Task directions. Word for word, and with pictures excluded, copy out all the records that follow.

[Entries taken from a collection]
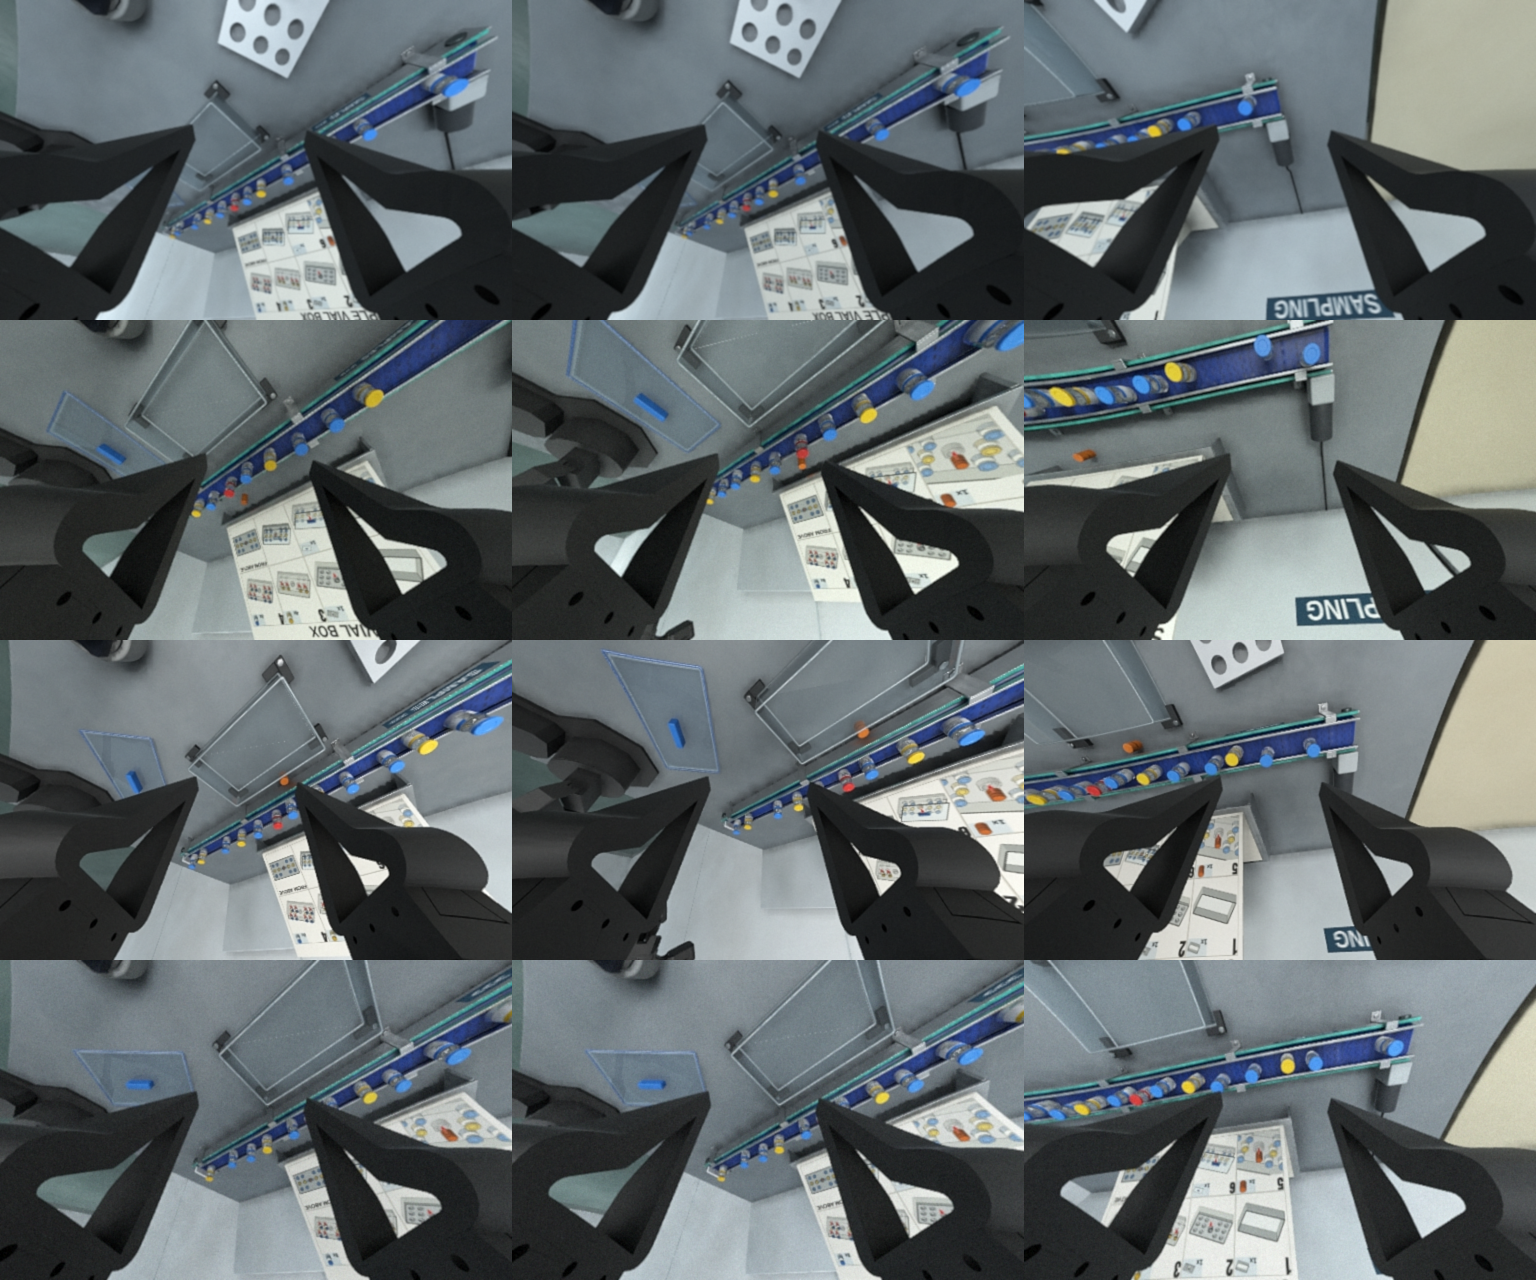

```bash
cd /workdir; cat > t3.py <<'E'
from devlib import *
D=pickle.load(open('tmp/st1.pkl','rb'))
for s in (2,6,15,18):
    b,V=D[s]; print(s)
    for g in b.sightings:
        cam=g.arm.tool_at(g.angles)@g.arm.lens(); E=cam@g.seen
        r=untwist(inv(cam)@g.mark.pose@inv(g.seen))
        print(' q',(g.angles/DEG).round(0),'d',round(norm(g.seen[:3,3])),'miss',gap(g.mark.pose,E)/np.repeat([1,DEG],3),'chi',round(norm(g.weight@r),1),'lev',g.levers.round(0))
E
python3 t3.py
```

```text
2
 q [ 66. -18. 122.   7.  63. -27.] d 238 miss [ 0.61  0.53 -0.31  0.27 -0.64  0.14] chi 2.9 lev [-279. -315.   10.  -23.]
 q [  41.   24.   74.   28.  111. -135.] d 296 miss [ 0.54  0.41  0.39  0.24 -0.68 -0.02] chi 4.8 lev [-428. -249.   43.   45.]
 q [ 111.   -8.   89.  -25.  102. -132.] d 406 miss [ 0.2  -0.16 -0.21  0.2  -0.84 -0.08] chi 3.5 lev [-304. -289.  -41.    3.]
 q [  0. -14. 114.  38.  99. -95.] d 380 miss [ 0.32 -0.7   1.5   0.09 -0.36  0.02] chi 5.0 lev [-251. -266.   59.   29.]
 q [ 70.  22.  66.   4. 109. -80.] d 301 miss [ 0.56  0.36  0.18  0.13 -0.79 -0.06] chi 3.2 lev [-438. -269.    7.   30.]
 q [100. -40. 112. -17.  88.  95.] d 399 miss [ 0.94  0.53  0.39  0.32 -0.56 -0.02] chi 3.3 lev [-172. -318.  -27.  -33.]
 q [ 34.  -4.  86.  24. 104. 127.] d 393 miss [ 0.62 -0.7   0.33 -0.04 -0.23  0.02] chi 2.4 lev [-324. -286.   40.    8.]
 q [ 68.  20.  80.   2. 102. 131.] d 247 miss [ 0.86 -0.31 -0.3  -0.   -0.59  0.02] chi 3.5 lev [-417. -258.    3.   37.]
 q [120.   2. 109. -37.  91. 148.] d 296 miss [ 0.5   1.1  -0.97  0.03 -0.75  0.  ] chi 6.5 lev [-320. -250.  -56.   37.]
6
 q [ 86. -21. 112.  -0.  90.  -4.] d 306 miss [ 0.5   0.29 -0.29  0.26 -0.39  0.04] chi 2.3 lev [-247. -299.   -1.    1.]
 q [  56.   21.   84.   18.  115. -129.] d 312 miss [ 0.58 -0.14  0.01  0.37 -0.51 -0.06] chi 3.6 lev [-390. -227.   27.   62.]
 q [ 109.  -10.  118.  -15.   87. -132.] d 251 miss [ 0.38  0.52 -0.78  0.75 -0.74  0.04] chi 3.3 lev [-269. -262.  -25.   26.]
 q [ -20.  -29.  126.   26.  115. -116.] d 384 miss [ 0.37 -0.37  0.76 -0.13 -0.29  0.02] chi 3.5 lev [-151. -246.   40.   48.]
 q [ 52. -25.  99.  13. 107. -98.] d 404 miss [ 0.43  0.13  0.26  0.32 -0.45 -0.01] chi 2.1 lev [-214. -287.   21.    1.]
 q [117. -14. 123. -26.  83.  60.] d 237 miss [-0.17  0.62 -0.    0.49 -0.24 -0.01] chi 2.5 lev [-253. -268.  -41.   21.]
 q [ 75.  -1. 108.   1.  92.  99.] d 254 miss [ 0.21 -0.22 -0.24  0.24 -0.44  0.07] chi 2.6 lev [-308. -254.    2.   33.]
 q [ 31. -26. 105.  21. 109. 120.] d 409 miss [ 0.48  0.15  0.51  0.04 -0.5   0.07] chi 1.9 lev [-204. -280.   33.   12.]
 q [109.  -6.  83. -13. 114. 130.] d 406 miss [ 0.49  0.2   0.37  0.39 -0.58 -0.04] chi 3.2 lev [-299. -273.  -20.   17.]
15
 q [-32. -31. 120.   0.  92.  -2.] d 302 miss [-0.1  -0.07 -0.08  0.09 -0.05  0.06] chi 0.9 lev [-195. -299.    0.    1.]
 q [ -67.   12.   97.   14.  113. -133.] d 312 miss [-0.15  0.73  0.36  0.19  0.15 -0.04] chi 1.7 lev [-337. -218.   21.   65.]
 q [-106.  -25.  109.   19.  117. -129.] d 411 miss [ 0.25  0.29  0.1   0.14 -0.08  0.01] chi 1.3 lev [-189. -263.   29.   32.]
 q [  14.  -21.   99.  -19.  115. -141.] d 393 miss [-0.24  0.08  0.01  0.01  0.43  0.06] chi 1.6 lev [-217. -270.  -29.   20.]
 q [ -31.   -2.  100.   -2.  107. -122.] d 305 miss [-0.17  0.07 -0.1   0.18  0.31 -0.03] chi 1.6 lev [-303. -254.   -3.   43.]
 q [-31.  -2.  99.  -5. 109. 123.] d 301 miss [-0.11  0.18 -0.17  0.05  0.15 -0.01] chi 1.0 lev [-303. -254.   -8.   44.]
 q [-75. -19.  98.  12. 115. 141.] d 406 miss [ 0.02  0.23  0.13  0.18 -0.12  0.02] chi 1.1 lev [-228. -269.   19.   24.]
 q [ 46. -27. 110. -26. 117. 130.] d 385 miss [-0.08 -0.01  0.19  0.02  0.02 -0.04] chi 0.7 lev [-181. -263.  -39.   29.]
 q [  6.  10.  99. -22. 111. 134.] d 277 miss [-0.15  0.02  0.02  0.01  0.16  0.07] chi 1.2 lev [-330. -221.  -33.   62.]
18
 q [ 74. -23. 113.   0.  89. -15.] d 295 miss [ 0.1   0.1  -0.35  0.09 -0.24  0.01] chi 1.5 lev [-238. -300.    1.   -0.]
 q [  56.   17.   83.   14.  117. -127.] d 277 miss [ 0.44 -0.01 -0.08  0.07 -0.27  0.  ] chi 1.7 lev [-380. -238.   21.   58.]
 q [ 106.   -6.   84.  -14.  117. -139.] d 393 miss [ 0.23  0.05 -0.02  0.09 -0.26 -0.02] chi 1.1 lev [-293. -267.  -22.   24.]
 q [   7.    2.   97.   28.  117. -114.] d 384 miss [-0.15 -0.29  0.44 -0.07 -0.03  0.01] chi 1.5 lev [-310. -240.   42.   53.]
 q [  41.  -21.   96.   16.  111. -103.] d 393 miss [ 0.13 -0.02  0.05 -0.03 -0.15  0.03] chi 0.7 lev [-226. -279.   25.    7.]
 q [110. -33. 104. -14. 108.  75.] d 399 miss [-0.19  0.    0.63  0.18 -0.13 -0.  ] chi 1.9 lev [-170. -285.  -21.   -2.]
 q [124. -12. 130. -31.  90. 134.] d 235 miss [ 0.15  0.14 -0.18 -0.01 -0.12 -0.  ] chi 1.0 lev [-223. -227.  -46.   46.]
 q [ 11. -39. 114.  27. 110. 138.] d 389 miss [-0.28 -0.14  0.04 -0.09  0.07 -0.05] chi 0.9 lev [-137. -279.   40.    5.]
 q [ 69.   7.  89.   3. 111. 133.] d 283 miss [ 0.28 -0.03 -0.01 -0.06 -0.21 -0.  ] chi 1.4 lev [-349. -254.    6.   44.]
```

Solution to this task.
```bash
cd /workdir; cat > t3.py <<'E'
from devlib import *
D=pickle.load(open('tmp/st1.pkl','rb'))
for s in (2,6,15,18):
    b,V=D[s]; print(s)
    for g in b.sightings:
        cam=g.arm.tool_at(g.angles)@g.arm.lens(); E=cam@g.seen
        r=untwist(inv(cam)@g.mark.pose@inv(g.seen))
        print(' q',(g.angles/DEG).round(0),'d',round(norm(g.seen[:3,3])),'miss',gap(g.mark.pose,E)/np.repeat([1,DEG],3),'chi',round(norm(g.weight@r),1),'lev',g.levers.round(0))
E
python3 t3.py
```

```text
2
 q [ 66. -18. 122.   7.  63. -27.] d 238 miss [ 0.61  0.53 -0.31  0.27 -0.64  0.14] chi 2.9 lev [-279. -315.   10.  -23.]
 q [  41.   24.   74.   28.  111. -135.] d 296 miss [ 0.54  0.41  0.39  0.24 -0.68 -0.02] chi 4.8 lev [-428. -249.   43.   45.]
 q [ 111.   -8.   89.  -25.  102. -132.] d 406 miss [ 0.2  -0.16 -0.21  0.2  -0.84 -0.08] chi 3.5 lev [-304. -289.  -41.    3.]
 q [  0. -14. 114.  38.  99. -95.] d 380 miss [ 0.32 -0.7   1.5   0.09 -0.36  0.02] chi 5.0 lev [-251. -266.   59.   29.]
 q [ 70.  22.  66.   4. 109. -80.] d 301 miss [ 0.56  0.36  0.18  0.13 -0.79 -0.06] chi 3.2 lev [-438. -269.    7.   30.]
 q [100. -40. 112. -17.  88.  95.] d 399 miss [ 0.94  0.53  0.39  0.32 -0.56 -0.02] chi 3.3 lev [-172. -318.  -27.  -33.]
 q [ 34.  -4.  86.  24. 104. 127.] d 393 miss [ 0.62 -0.7   0.33 -0.04 -0.23  0.02] chi 2.4 lev [-324. -286.   40.    8.]
 q [ 68.  20.  80.   2. 102. 131.] d 247 miss [ 0.86 -0.31 -0.3  -0.   -0.59  0.02] chi 3.5 lev [-417. -258.    3.   37.]
 q [120.   2. 109. -37.  91. 148.] d 296 miss [ 0.5   1.1  -0.97  0.03 -0.75  0.  ] chi 6.5 lev [-320. -250.  -56.   37.]
6
 q [ 86. -21. 112.  -0.  90.  -4.] d 306 miss [ 0.5   0.29 -0.29  0.26 -0.39  0.04] chi 2.3 lev [-247. -299.   -1.    1.]
 q [  56.   21.   84.   18.  115. -129.] d 312 miss [ 0.58 -0.14  0.01  0.37 -0.51 -0.06] chi 3.6 lev [-390. -227.   27.   62.]
 q [ 109.  -10.  118.  -15.   87. -132.] d 251 miss [ 0.38  0.52 -0.78  0.75 -0.74  0.04] chi 3.3 lev [-269. -262.  -25.   26.]
 q [ -20.  -29.  126.   26.  115. -116.] d 384 miss [ 0.37 -0.37  0.76 -0.13 -0.29  0.02] chi 3.5 lev [-151. -246.   40.   48.]
 q [ 52. -25.  99.  13. 107. -98.] d 404 miss [ 0.43  0.13  0.26  0.32 -0.45 -0.01] chi 2.1 lev [-214. -287.   21.    1.]
 q [117. -14. 123. -26.  83.  60.] d 237 miss [-0.17  0.62 -0.    0.49 -0.24 -0.01] chi 2.5 lev [-253. -268.  -41.   21.]
 q [ 75.  -1. 108.   1.  92.  99.] d 254 miss [ 0.21 -0.22 -0.24  0.24 -0.44  0.07] chi 2.6 lev [-308. -254.    2.   33.]
 q [ 31. -26. 105.  21. 109. 120.] d 409 miss [ 0.48  0.15  0.51  0.04 -0.5   0.07] chi 1.9 lev [-204. -280.   33.   12.]
 q [109.  -6.  83. -13. 114. 130.] d 406 miss [ 0.49  0.2   0.37  0.39 -0.58 -0.04] chi 3.2 lev [-299. -273.  -20.   17.]
15
 q [-32. -31. 120.   0.  92.  -2.] d 302 miss [-0.1  -0.07 -0.08  0.09 -0.05  0.06] chi 0.9 lev [-195. -299.    0.    1.]
 q [ -67.   12.   97.   14.  113. -133.] d 312 miss [-0.15  0.73  0.36  0.19  0.15 -0.04] chi 1.7 lev [-337. -218.   21.   65.]
 q [-106.  -25.  109.   19.  117. -129.] d 411 miss [ 0.25  0.29  0.1   0.14 -0.08  0.01] chi 1.3 lev [-189. -263.   29.   32.]
 q [  14.  -21.   99.  -19.  115. -141.] d 393 miss [-0.24  0.08  0.01  0.01  0.43  0.06] chi 1.6 lev [-217. -270.  -29.   20.]
 q [ -31.   -2.  100.   -2.  107. -122.] d 305 miss [-0.17  0.07 -0.1   0.18  0.31 -0.03] chi 1.6 lev [-303. -254.   -3.   43.]
 q [-31.  -2.  99.  -5. 109. 123.] d 301 miss [-0.11  0.18 -0.17  0.05  0.15 -0.01] chi 1.0 lev [-303. -254.   -8.   44.]
 q [-75. -19.  98.  12. 115. 141.] d 406 miss [ 0.02  0.23  0.13  0.18 -0.12  0.02] chi 1.1 lev [-228. -269.   19.   24.]
 q [ 46. -27. 110. -26. 117. 130.] d 385 miss [-0.08 -0.01  0.19  0.02  0.02 -0.04] chi 0.7 lev [-181. -263.  -39.   29.]
 q [  6.  10.  99. -22. 111. 134.] d 277 miss [-0.15  0.02  0.02  0.01  0.16  0.07] chi 1.2 lev [-330. -221.  -33.   62.]
18
 q [ 74. -23. 113.   0.  89. -15.] d 295 miss [ 0.1   0.1  -0.35  0.09 -0.24  0.01] chi 1.5 lev [-238. -300.    1.   -0.]
 q [  56.   17.   83.   14.  117. -127.] d 277 miss [ 0.44 -0.01 -0.08  0.07 -0.27  0.  ] chi 1.7 lev [-380. -238.   21.   58.]
 q [ 106.   -6.   84.  -14.  117. -139.] d 393 miss [ 0.23  0.05 -0.02  0.09 -0.26 -0.02] chi 1.1 lev [-293. -267.  -22.   24.]
 q [   7.    2.   97.   28.  117. -114.] d 384 miss [-0.15 -0.29  0.44 -0.07 -0.03  0.01] chi 1.5 lev [-310. -240.   42.   53.]
 q [  41.  -21.   96.   16.  111. -103.] d 393 miss [ 0.13 -0.02  0.05 -0.03 -0.15  0.03] chi 0.7 lev [-226. -279.   25.    7.]
 q [110. -33. 104. -14. 108.  75.] d 399 miss [-0.19  0.    0.63  0.18 -0.13 -0.  ] chi 1.9 lev [-170. -285.  -21.   -2.]
 q [124. -12. 130. -31.  90. 134.] d 235 miss [ 0.15  0.14 -0.18 -0.01 -0.12 -0.  ] chi 1.0 lev [-223. -227.  -46.   46.]
 q [ 11. -39. 114.  27. 110. 138.] d 389 miss [-0.28 -0.14  0.04 -0.09  0.07 -0.05] chi 0.9 lev [-137. -279.   40.    5.]
 q [ 69.   7.  89.   3. 111. 133.] d 283 miss [ 0.28 -0.03 -0.01 -0.06 -0.21 -0.  ] chi 1.4 lev [-349. -254.    6.   44.]
```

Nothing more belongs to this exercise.